また、極地を訪れたことで地球温暖化の深刻さを目の当たりにした彼女は、気候変動が世界に与える影響について講演活動を開始しました。2019年には、気候変動によって伝統文化が脅かされているモンゴルの草原地帯を訪れ、現状への意識を高める活動を行いました。
栄誉ある功績と晩年
彼女の不屈の精神は多くの人々を鼓舞し、全米女性名誉殿堂への殿堂入りや、全米女性組織(NOW)からの「勇気ある女性賞」など、数多くの栄誉に輝きました。また、米国下院においても、彼女の北極点到達という偉業を称える決議が採択されました。
| 項目 | 詳細 |
|---|---|
| 生没年 | 1931年6月12日 - 2019年11月23日 |
| 専門分野 | 看護学、老年学 |
| 北極点到達 | 2007年(75歳時) |
| 南極点到達 | 2011年(79歳時) |
| 主な受賞 | Woman of Courage Award (2008), 全米女性名誉殿堂 (2020) |
2019年、心臓弁に液体が溜まるなどの健康悪化に見舞われながらも、最後まで社会的な使命感を持って活動し続けたバーバラは、同年11月23日、ニューヨークのファーロックウェイにて88歳で静かに息を引き取りました。

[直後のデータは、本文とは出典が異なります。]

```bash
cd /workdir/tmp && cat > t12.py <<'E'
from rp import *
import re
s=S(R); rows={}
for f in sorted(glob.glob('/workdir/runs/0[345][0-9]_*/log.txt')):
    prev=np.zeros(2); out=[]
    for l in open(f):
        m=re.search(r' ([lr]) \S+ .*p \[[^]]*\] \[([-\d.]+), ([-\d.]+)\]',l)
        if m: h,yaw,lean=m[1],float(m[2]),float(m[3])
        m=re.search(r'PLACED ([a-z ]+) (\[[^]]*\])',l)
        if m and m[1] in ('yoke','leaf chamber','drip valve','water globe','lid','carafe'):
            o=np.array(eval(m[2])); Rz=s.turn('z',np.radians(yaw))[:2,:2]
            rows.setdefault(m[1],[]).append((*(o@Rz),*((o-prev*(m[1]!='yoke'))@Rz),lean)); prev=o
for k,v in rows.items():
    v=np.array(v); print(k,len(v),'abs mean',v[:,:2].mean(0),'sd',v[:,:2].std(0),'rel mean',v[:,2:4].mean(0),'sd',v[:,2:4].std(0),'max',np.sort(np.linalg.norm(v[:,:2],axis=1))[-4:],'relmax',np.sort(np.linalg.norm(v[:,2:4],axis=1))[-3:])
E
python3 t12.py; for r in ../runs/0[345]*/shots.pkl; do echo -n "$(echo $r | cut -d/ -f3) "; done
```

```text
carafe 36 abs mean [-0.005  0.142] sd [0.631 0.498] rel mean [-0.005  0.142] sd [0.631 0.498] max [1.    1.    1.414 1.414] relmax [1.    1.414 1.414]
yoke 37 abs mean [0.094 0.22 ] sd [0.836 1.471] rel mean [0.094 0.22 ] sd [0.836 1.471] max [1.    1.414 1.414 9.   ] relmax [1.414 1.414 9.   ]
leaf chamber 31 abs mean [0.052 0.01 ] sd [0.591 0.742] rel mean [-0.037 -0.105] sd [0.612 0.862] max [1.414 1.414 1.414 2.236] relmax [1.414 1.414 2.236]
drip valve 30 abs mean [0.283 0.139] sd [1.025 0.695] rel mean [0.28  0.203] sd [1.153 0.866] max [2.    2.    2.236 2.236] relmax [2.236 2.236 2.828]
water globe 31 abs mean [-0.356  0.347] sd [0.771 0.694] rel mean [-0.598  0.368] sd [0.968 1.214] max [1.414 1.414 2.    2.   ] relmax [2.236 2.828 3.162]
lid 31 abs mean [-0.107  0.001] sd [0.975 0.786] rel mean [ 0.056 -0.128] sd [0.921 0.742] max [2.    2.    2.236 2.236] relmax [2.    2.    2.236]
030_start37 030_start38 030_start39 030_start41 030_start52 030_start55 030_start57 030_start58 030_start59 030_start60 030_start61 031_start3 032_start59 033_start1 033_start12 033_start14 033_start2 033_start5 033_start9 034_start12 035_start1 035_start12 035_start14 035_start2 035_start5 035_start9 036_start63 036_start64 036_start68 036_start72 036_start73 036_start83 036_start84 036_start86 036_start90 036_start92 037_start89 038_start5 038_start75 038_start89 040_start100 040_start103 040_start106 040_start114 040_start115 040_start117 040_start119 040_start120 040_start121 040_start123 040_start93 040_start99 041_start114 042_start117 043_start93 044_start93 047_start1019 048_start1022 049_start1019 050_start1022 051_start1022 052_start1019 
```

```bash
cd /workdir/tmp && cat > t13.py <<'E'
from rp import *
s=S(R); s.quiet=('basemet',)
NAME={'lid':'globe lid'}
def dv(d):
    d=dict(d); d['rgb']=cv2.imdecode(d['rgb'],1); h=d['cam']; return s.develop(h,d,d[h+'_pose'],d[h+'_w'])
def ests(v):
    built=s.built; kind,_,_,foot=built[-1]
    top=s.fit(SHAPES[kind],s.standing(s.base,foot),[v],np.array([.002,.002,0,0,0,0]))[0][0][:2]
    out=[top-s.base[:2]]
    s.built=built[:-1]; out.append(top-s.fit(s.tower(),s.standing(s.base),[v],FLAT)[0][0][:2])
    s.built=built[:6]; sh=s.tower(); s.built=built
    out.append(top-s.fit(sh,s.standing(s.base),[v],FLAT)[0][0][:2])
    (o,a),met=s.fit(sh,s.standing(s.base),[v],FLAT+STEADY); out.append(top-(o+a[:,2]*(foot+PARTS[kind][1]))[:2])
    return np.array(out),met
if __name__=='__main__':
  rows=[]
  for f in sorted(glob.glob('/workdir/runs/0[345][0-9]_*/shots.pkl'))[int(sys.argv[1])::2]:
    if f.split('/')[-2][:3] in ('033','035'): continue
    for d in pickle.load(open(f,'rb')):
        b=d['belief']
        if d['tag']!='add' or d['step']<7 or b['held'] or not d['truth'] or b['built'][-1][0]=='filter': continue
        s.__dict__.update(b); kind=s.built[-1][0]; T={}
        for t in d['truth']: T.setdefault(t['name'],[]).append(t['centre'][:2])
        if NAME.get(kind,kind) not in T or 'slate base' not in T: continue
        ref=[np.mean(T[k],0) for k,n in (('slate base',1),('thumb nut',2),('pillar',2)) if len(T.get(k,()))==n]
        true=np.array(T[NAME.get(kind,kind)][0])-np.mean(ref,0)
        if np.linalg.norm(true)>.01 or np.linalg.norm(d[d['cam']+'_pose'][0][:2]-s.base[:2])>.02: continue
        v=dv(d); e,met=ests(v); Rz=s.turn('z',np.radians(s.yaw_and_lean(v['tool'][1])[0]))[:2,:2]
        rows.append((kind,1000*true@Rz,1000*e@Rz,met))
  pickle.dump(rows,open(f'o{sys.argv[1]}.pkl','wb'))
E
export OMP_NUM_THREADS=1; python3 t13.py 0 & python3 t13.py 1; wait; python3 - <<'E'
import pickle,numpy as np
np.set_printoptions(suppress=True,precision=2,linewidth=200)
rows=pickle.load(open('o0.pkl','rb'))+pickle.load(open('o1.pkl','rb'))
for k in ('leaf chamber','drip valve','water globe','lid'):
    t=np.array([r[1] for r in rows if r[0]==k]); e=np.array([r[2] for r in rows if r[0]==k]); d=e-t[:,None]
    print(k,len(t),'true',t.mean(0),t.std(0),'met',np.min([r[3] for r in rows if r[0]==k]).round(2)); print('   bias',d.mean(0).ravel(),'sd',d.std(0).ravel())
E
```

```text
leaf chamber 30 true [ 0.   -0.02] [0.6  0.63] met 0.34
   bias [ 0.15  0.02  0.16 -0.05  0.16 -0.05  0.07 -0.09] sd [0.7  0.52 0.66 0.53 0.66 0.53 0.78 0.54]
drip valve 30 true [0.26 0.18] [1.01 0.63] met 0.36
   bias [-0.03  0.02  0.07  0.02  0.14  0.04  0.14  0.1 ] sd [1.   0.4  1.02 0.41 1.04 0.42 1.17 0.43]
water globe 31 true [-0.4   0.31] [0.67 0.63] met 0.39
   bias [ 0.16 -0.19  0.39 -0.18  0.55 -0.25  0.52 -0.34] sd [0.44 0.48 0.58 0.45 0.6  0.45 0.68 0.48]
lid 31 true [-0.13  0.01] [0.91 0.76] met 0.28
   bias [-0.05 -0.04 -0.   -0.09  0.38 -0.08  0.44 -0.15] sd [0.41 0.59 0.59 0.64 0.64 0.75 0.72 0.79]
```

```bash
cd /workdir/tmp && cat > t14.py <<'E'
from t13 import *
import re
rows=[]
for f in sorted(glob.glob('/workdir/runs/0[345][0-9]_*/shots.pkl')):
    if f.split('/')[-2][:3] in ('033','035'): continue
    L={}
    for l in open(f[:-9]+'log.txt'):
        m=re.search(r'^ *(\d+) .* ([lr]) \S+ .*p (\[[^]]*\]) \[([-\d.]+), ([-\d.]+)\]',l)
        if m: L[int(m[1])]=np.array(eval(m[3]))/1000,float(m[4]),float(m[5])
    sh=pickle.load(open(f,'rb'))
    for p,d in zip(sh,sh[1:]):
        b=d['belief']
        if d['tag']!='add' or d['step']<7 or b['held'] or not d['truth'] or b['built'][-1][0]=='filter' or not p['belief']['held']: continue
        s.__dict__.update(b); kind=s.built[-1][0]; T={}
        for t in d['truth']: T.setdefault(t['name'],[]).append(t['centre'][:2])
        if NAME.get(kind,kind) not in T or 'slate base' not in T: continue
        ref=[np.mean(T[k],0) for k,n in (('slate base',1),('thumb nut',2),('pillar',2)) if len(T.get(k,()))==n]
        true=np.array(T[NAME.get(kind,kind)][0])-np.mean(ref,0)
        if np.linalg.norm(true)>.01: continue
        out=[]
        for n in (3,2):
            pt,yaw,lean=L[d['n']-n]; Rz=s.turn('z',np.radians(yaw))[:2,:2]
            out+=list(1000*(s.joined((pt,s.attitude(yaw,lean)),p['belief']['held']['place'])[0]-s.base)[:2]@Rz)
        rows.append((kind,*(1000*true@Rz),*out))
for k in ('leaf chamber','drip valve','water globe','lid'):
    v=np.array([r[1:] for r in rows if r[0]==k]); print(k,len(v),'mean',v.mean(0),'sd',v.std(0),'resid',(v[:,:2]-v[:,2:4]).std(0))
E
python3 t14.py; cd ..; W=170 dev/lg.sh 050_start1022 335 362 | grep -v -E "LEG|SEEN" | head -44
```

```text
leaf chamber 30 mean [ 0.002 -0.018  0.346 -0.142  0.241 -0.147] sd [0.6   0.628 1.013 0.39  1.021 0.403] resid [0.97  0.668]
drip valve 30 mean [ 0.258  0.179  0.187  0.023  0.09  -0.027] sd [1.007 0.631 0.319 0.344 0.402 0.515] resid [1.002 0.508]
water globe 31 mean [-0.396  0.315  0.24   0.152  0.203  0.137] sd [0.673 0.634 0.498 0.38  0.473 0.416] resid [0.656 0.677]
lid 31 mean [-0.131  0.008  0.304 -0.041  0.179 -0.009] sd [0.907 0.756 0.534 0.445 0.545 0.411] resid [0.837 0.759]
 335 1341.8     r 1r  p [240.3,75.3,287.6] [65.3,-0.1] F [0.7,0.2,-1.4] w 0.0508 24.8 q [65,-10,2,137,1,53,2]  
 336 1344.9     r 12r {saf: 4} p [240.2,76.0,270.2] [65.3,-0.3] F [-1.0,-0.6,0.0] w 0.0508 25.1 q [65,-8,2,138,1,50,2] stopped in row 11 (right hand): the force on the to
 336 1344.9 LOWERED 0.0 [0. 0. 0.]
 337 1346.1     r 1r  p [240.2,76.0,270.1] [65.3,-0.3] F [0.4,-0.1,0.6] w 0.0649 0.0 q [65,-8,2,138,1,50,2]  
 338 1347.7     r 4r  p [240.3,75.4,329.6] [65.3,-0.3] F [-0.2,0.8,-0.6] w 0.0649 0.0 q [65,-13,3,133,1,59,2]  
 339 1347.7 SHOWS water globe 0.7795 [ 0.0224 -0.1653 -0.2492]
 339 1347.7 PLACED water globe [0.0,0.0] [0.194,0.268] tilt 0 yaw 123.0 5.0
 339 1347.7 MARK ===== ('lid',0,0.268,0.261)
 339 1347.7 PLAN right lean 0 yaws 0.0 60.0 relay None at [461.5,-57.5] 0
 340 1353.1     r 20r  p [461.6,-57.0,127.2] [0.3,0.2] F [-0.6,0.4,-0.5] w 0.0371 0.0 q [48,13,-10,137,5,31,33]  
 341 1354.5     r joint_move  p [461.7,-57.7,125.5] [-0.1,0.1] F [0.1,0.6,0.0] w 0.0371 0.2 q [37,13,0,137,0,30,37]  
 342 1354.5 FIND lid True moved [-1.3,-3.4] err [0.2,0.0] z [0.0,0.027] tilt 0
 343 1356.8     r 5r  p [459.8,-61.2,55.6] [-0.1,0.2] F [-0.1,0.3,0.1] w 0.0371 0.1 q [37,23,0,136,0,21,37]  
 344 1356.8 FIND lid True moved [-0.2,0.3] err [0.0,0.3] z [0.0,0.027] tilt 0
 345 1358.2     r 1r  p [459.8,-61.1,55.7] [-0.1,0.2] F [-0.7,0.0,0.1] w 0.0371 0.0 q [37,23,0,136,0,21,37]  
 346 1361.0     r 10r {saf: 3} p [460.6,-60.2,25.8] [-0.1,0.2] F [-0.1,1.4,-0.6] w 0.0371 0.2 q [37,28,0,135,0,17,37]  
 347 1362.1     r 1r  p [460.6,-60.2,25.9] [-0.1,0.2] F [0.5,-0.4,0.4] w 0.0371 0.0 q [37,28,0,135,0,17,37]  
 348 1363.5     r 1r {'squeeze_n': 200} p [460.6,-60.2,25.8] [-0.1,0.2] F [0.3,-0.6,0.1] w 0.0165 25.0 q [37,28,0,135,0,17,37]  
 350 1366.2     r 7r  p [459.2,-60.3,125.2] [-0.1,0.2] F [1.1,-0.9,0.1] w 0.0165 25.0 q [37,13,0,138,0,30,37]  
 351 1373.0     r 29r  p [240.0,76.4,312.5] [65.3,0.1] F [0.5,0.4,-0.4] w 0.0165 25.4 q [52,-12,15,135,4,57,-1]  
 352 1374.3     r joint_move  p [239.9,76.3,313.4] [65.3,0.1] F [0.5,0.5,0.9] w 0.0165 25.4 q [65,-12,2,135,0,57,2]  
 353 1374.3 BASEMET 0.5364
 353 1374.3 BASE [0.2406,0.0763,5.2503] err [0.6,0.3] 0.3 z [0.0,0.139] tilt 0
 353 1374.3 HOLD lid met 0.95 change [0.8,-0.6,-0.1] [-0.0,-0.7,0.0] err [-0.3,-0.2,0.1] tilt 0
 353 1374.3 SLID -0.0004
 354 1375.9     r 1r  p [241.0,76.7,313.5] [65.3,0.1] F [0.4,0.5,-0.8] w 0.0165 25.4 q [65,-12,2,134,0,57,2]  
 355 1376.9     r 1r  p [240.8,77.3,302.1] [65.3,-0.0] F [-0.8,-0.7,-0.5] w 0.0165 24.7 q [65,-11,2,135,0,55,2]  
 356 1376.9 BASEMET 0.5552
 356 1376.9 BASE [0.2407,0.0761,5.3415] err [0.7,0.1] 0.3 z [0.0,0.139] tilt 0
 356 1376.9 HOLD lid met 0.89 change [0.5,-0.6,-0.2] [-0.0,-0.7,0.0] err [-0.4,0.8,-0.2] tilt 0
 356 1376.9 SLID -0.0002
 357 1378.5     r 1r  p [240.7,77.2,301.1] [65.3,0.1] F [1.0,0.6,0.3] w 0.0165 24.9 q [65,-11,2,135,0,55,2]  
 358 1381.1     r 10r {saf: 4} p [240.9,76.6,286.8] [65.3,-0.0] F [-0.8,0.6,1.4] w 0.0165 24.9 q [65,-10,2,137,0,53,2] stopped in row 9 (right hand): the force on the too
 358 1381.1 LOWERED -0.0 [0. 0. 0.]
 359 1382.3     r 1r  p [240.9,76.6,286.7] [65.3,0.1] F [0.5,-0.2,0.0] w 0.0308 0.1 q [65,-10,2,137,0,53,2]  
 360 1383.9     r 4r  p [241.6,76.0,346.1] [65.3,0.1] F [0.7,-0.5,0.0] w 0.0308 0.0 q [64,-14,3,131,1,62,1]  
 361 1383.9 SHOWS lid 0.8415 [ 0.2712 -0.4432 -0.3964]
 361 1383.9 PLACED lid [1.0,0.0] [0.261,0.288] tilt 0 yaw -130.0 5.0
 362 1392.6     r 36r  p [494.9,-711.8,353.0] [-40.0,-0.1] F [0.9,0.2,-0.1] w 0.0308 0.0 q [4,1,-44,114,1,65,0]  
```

Frequently Asked Questions
バーバラ・ヒラリーは何で最も知られていますか?
アフリカ系アメリカ人女性として初めて北極点と南極点の両方に到達した探検家として世界的に知られています。
彼女が極地探検に挑戦した年齢は?
北極点には75歳で、南極点には79歳で到達しました。高齢での挑戦でありながら、徹底したトレーニングと準備によって成し遂げました。
健康上の困難はありましたか?
はい。20代で乳がん、60代で肺がんを経験しています。特に肺がんの手術後は呼吸機能が25%低下していましたが、それを乗り越えて極地遠征を実現させました。
探検以外にどのような活動をしていましたか?
55年間看護師として勤務したほか、地域社会の改善団体や多民族雑誌の創刊、さらには気候変動に関する啓発講演など、多方面で社会貢献活動を行っていました。
彼女の学歴について教えてください。
ニューヨークのニュー・スクールにて、老年学の学士号および修士号を取得しています。